Nelson Henricks

Nelson Henricks’s Map of the City is an impressive new work by this accomplished video artist, shown in the recently inaugurated media gallery at the Art Gallery of Calgary. Arriving in Calgary a mere five months ago, curator Donna Wawzonek was excited by the possibility of programming a high-profile space dedicated solely to media art. The choice of Henricks’s work offered the chance to present this sophisticated two-channel, synchronized piece in a setting that enhanced its visual and sonic impact.

Henricks was born in Bow Island, Alberta, and spent time—both as a student and a working artist—in Calgary before moving to Montreal in 1991. This piece grew out of a six-month residency in the Quebec Studio in the Monteverdi Vecchio district of Rome in 2004.

Nelson Henricks, all video stills from Map of the City, 2006, 2-channel video installation, 21 minutes. Courtesy the Art Gallery of Calgary.

For Henricks, pinning down the identity of a place is as challenging as locating his own identity. In his work the self is a constant element, yet it remains somehow elusive—perhaps due to finding himself outside mainstream cultural frames—an anglophone in Montreal, a stranger in Rome. Yet, in an oblique way, he conjures up an alternative, collective notion of identity through a barrage of closely observed detail, arriving at what might be a more realistic portrayal of the city and the artist himself.

This marks the first time the artist has worked only with still images, actually thousands of photographs animated through a labour-intensive process—in the most rapid sections each image appears for only four frames each, less than a sixth of a second.

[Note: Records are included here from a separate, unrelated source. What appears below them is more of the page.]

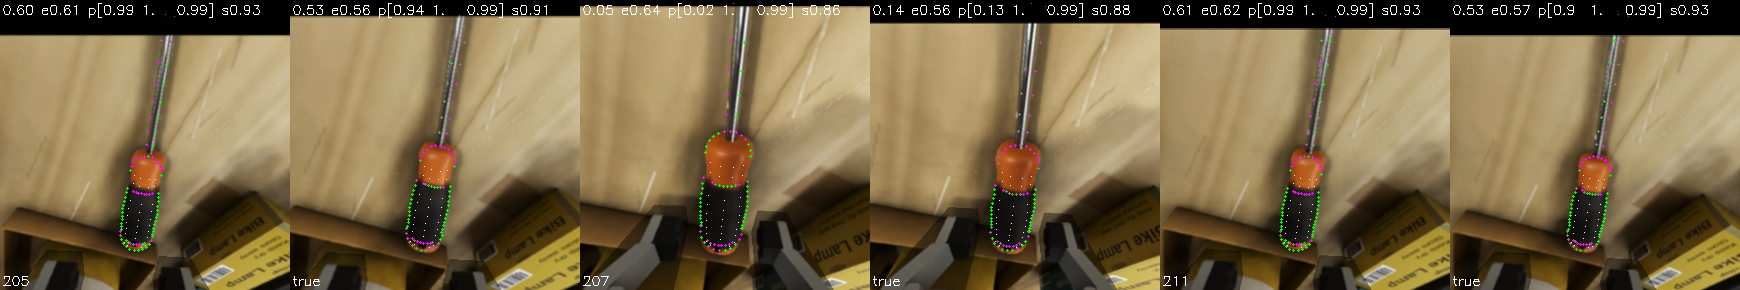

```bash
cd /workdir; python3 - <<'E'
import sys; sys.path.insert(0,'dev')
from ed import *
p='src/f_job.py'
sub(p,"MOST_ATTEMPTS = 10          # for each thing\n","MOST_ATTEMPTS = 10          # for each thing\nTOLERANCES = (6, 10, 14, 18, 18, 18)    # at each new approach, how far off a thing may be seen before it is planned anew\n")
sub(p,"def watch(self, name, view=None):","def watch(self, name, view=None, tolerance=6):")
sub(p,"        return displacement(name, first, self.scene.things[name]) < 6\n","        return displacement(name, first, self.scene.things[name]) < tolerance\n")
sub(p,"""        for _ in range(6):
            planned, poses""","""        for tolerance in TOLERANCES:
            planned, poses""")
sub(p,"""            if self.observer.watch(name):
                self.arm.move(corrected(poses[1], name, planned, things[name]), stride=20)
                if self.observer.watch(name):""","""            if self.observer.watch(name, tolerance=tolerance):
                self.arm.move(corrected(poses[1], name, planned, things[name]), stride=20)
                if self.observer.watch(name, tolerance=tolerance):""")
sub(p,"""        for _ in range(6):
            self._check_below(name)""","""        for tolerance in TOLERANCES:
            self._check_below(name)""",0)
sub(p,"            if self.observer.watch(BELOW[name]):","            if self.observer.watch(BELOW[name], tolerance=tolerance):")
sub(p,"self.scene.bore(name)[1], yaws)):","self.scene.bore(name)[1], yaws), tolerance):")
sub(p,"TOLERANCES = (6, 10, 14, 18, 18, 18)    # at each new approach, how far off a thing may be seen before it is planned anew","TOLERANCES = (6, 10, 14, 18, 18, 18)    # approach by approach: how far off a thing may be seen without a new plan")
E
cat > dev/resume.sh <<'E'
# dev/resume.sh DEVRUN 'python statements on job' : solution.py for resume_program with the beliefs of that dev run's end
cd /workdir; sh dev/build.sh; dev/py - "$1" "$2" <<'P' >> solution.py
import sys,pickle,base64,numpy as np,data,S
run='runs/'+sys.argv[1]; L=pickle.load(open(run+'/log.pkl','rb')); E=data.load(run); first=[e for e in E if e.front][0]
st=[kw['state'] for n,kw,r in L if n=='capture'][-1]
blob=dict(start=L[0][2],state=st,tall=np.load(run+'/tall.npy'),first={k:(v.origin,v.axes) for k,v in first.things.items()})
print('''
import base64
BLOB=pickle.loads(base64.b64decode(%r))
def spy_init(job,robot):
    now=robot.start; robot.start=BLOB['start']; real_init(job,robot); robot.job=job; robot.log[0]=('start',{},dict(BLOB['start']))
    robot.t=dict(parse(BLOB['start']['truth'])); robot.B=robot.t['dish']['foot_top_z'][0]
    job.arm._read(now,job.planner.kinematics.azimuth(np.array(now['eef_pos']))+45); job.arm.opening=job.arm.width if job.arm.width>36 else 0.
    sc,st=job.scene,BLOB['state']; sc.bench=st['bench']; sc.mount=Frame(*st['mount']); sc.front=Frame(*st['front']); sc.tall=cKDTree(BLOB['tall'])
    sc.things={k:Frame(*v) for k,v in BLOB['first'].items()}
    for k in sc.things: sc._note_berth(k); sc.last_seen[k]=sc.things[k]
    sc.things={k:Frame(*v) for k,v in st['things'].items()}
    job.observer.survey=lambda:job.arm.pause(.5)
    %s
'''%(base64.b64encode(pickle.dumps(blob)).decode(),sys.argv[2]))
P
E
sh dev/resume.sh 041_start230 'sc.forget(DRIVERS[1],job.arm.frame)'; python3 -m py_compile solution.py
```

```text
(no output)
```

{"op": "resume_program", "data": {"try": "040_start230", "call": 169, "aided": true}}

Within the array of passing imagery, we see literal maps, a puzzling jumble of streets replicating the disorientation of the visitor. In one section is a series of empty rooms, then books on shelves, the titles flashing before us, then the artist with book in hand rapidly opening and closing it, with appropriate sound effects. Henricks is using the book as metaphor, as well as simulating its physical experience to both frame and underpin his observations.

Nelson Henricks, all video stills from Map of the City, 2006, 2-channel video installation, 21 minutes. Courtesy the Art Gallery of Calgary.

The dual screen (which often pairs text with an image that either symbolizes or contradicts, or twinned images that amplify and reinforce each other) has the appeal of flipping through a picture book. But the concept goes deeper than that. The artist proposes a parallel between the book and the building, between the building and the city. He says, “I was thinking about places like the ‘Cappella degli Scrovegni’ (with its narrative series of 14th-century Giotto frescoes) that is like an immersive, three-dimensional book … so on one hand, Map is like a book … but meant to be projected large enough on the walls of the gallery to surround the viewer.”

In other sections of the dual tapes, images of theatre seats appear to restlessly advance toward the viewer. Then a section of stone tablets with inscrutable writings, followed by a series of faces, mouths and hands from Roman sculptures—the citizens of the ancient city, preserved. In contrast we see the graffiti, glass and neon of Montreal. Henricks outlines the challenge of immersion in the modern city as the text proclaims, “Each person you meet is a possible point of entry. Each person leads to a dozen more. Choose that first face carefully.”

Henricks avoids romanticizing by taking a cool, detached position. The synthesizer-generated mechanical clicks and blips of the soundtrack are keyed exactly to the shifting pace of the fleeting pictures, reinforcing the air of neutrality. There are three particularly engaging sections in which small, bright objects jitter and dance on backgrounds of intense primary colours. Some objects have significance for the artist—a green turtle from his sixth birthday cake, a rubber eraser that belonged to his father. Other objects represent the sort of clutter one collects based on momentary appeal. These items are paired with a sombre passage from Ecclesiastes that recounts the cyclical nature of things and the futility of all human endeavour—“ meaningless, everything is meaningless … there is nothing new under the sun.”

Nelson Henricks, all video stills from Map of the City, 2006, 2-channel video installation, 21 minutes. Courtesy the Art Gallery of Calgary.

Another section of small objects is more closely illustrative of its text—a passage from the obscure and apocryphal Gospel of Thomas; a series of pithy sayings attributed to Jesus such as “a city built high on a mountain cannot fall.” The artist found this abstract text a conduit into the other biblical references that surprised him with their ability to still speak urgently to contemporary viewers.

More than half the text presented is written by the artist, offering some clues to Henricks’s approach to the visuals. One particularly compelling phrase stands out—“If you could see my life from beginning to end in a single motionless line it would glow like neon tubing snaking through the houses and rooms where I have lived.” With this statement, Henricks succinctly expresses the essence of this piece—that the interaction of human beings with their built environment operates on the public and the private planes in a profound and significant way. ■

Nelson Henricks’s Map of the City was exhibited at the AGC Media Gallery at the Art Gallery of Calgary from June 28 to August 25, 2007.

Sandra Vida is a Calgary-based visual artist known for her multimedia artwork. She was recently nominated for a Governor General’s Award for her contribution to the media arts.